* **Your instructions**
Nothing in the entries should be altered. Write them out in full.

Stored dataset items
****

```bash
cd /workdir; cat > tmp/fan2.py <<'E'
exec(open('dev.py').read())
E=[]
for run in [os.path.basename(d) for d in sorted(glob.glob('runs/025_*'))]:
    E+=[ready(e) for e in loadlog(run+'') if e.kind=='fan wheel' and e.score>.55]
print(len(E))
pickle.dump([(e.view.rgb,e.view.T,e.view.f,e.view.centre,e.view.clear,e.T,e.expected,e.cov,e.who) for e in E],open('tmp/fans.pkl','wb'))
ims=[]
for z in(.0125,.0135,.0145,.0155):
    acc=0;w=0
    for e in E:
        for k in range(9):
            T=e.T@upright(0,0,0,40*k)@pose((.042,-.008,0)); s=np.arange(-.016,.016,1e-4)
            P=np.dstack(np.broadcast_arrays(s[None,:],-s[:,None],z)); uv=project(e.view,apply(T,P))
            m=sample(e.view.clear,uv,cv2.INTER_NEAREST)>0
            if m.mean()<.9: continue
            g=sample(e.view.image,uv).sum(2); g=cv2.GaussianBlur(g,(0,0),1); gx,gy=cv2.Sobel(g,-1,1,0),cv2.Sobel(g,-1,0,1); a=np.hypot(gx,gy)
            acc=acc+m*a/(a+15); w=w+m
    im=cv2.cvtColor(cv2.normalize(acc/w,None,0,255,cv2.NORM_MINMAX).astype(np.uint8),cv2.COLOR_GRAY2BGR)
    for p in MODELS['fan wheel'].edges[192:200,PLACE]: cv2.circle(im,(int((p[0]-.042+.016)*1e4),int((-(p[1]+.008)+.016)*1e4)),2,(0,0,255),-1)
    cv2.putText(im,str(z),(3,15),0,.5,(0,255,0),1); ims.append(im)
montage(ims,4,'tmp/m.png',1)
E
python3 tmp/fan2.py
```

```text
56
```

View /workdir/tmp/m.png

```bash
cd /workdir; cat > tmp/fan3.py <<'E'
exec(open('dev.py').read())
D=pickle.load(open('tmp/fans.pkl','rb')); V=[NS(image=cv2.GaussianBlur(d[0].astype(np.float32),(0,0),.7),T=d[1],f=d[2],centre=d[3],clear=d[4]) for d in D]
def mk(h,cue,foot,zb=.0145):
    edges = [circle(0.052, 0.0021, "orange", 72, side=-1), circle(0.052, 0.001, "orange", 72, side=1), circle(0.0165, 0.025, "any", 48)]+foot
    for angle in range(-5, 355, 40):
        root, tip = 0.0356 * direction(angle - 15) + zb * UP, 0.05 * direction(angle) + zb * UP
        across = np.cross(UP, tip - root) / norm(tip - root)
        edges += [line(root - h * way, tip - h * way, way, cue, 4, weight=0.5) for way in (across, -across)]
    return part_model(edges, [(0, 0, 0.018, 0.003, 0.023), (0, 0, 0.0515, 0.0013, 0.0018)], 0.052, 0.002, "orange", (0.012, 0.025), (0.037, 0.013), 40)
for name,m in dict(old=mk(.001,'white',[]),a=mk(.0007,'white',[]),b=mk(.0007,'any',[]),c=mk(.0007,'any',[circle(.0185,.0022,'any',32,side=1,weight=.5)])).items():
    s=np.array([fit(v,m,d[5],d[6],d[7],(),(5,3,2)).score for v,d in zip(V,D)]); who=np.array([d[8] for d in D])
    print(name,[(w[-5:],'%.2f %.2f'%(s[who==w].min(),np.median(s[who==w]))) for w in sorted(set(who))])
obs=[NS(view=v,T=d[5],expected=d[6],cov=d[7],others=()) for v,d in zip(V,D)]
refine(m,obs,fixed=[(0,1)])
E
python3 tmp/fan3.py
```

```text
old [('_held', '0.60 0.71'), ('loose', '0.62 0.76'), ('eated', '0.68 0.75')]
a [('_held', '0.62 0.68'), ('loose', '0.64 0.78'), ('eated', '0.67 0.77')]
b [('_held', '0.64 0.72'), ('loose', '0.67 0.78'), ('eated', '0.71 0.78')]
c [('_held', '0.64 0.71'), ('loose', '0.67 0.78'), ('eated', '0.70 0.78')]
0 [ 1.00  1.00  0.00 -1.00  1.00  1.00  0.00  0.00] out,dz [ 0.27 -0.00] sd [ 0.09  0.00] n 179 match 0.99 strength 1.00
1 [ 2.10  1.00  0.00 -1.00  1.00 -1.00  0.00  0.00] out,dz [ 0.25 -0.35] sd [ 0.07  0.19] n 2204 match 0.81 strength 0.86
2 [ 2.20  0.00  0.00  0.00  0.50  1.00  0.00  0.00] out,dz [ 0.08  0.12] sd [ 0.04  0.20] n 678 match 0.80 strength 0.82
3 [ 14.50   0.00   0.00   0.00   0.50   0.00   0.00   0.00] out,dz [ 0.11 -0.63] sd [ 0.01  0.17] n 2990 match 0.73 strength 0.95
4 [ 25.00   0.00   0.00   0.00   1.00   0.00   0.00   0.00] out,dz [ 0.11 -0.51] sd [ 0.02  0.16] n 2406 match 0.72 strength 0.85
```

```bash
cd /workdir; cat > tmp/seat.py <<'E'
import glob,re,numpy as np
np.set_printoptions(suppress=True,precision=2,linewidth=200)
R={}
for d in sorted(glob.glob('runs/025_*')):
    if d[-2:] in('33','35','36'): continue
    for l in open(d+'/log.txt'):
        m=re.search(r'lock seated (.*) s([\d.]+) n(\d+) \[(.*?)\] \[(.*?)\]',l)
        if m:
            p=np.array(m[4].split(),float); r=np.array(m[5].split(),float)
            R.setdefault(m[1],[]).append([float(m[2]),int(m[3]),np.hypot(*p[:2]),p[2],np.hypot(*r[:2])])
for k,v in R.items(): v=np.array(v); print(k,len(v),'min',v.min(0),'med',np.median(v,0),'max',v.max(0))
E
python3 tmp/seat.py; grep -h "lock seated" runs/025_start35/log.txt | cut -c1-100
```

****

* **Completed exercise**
```bash
cd /workdir; cat > tmp/fan2.py <<'E'
exec(open('dev.py').read())
E=[]
for run in [os.path.basename(d) for d in sorted(glob.glob('runs/025_*'))]:
    E+=[ready(e) for e in loadlog(run+'') if e.kind=='fan wheel' and e.score>.55]
print(len(E))
pickle.dump([(e.view.rgb,e.view.T,e.view.f,e.view.centre,e.view.clear,e.T,e.expected,e.cov,e.who) for e in E],open('tmp/fans.pkl','wb'))
ims=[]
for z in(.0125,.0135,.0145,.0155):
    acc=0;w=0
    for e in E:
        for k in range(9):
            T=e.T@upright(0,0,0,40*k)@pose((.042,-.008,0)); s=np.arange(-.016,.016,1e-4)
            P=np.dstack(np.broadcast_arrays(s[None,:],-s[:,None],z)); uv=project(e.view,apply(T,P))
            m=sample(e.view.clear,uv,cv2.INTER_NEAREST)>0
            if m.mean()<.9: continue
            g=sample(e.view.image,uv).sum(2); g=cv2.GaussianBlur(g,(0,0),1); gx,gy=cv2.Sobel(g,-1,1,0),cv2.Sobel(g,-1,0,1); a=np.hypot(gx,gy)
            acc=acc+m*a/(a+15); w=w+m
    im=cv2.cvtColor(cv2.normalize(acc/w,None,0,255,cv2.NORM_MINMAX).astype(np.uint8),cv2.COLOR_GRAY2BGR)
    for p in MODELS['fan wheel'].edges[192:200,PLACE]: cv2.circle(im,(int((p[0]-.042+.016)*1e4),int((-(p[1]+.008)+.016)*1e4)),2,(0,0,255),-1)
    cv2.putText(im,str(z),(3,15),0,.5,(0,255,0),1); ims.append(im)
montage(ims,4,'tmp/m.png',1)
E
python3 tmp/fan2.py
```

```text
56
```

View /workdir/tmp/m.png

```bash
cd /workdir; cat > tmp/fan3.py <<'E'
exec(open('dev.py').read())
D=pickle.load(open('tmp/fans.pkl','rb')); V=[NS(image=cv2.GaussianBlur(d[0].astype(np.float32),(0,0),.7),T=d[1],f=d[2],centre=d[3],clear=d[4]) for d in D]
def mk(h,cue,foot,zb=.0145):
    edges = [circle(0.052, 0.0021, "orange", 72, side=-1), circle(0.052, 0.001, "orange", 72, side=1), circle(0.0165, 0.025, "any", 48)]+foot
    for angle in range(-5, 355, 40):
        root, tip = 0.0356 * direction(angle - 15) + zb * UP, 0.05 * direction(angle) + zb * UP
        across = np.cross(UP, tip - root) / norm(tip - root)
        edges += [line(root - h * way, tip - h * way, way, cue, 4, weight=0.5) for way in (across, -across)]
    return part_model(edges, [(0, 0, 0.018, 0.003, 0.023), (0, 0, 0.0515, 0.0013, 0.0018)], 0.052, 0.002, "orange", (0.012, 0.025), (0.037, 0.013), 40)
for name,m in dict(old=mk(.001,'white',[]),a=mk(.0007,'white',[]),b=mk(.0007,'any',[]),c=mk(.0007,'any',[circle(.0185,.0022,'any',32,side=1,weight=.5)])).items():
    s=np.array([fit(v,m,d[5],d[6],d[7],(),(5,3,2)).score for v,d in zip(V,D)]); who=np.array([d[8] for d in D])
    print(name,[(w[-5:],'%.2f %.2f'%(s[who==w].min(),np.median(s[who==w]))) for w in sorted(set(who))])
obs=[NS(view=v,T=d[5],expected=d[6],cov=d[7],others=()) for v,d in zip(V,D)]
refine(m,obs,fixed=[(0,1)])
E
python3 tmp/fan3.py
```

```text
old [('_held', '0.60 0.71'), ('loose', '0.62 0.76'), ('eated', '0.68 0.75')]
a [('_held', '0.62 0.68'), ('loose', '0.64 0.78'), ('eated', '0.67 0.77')]
b [('_held', '0.64 0.72'), ('loose', '0.67 0.78'), ('eated', '0.71 0.78')]
c [('_held', '0.64 0.71'), ('loose', '0.67 0.78'), ('eated', '0.70 0.78')]
0 [ 1.00  1.00  0.00 -1.00  1.00  1.00  0.00  0.00] out,dz [ 0.27 -0.00] sd [ 0.09  0.00] n 179 match 0.99 strength 1.00
1 [ 2.10  1.00  0.00 -1.00  1.00 -1.00  0.00  0.00] out,dz [ 0.25 -0.35] sd [ 0.07  0.19] n 2204 match 0.81 strength 0.86
2 [ 2.20  0.00  0.00  0.00  0.50  1.00  0.00  0.00] out,dz [ 0.08  0.12] sd [ 0.04  0.20] n 678 match 0.80 strength 0.82
3 [ 14.50   0.00   0.00   0.00   0.50   0.00   0.00   0.00] out,dz [ 0.11 -0.63] sd [ 0.01  0.17] n 2990 match 0.73 strength 0.95
4 [ 25.00   0.00   0.00   0.00   1.00   0.00   0.00   0.00] out,dz [ 0.11 -0.51] sd [ 0.02  0.16] n 2406 match 0.72 strength 0.85
```

```bash
cd /workdir; cat > tmp/seat.py <<'E'
import glob,re,numpy as np
np.set_printoptions(suppress=True,precision=2,linewidth=200)
R={}
for d in sorted(glob.glob('runs/025_*')):
    if d[-2:] in('33','35','36'): continue
    for l in open(d+'/log.txt'):
        m=re.search(r'lock seated (.*) s([\d.]+) n(\d+) \[(.*?)\] \[(.*?)\]',l)
        if m:
            p=np.array(m[4].split(),float); r=np.array(m[5].split(),float)
            R.setdefault(m[1],[]).append([float(m[2]),int(m[3]),np.hypot(*p[:2]),p[2],np.hypot(*r[:2])])
for k,v in R.items(): v=np.array(v); print(k,len(v),'min',v.min(0),'med',np.median(v,0),'max',v.max(0))
E
python3 tmp/seat.py; grep -h "lock seated" runs/025_start35/log.txt | cut -c1-100
```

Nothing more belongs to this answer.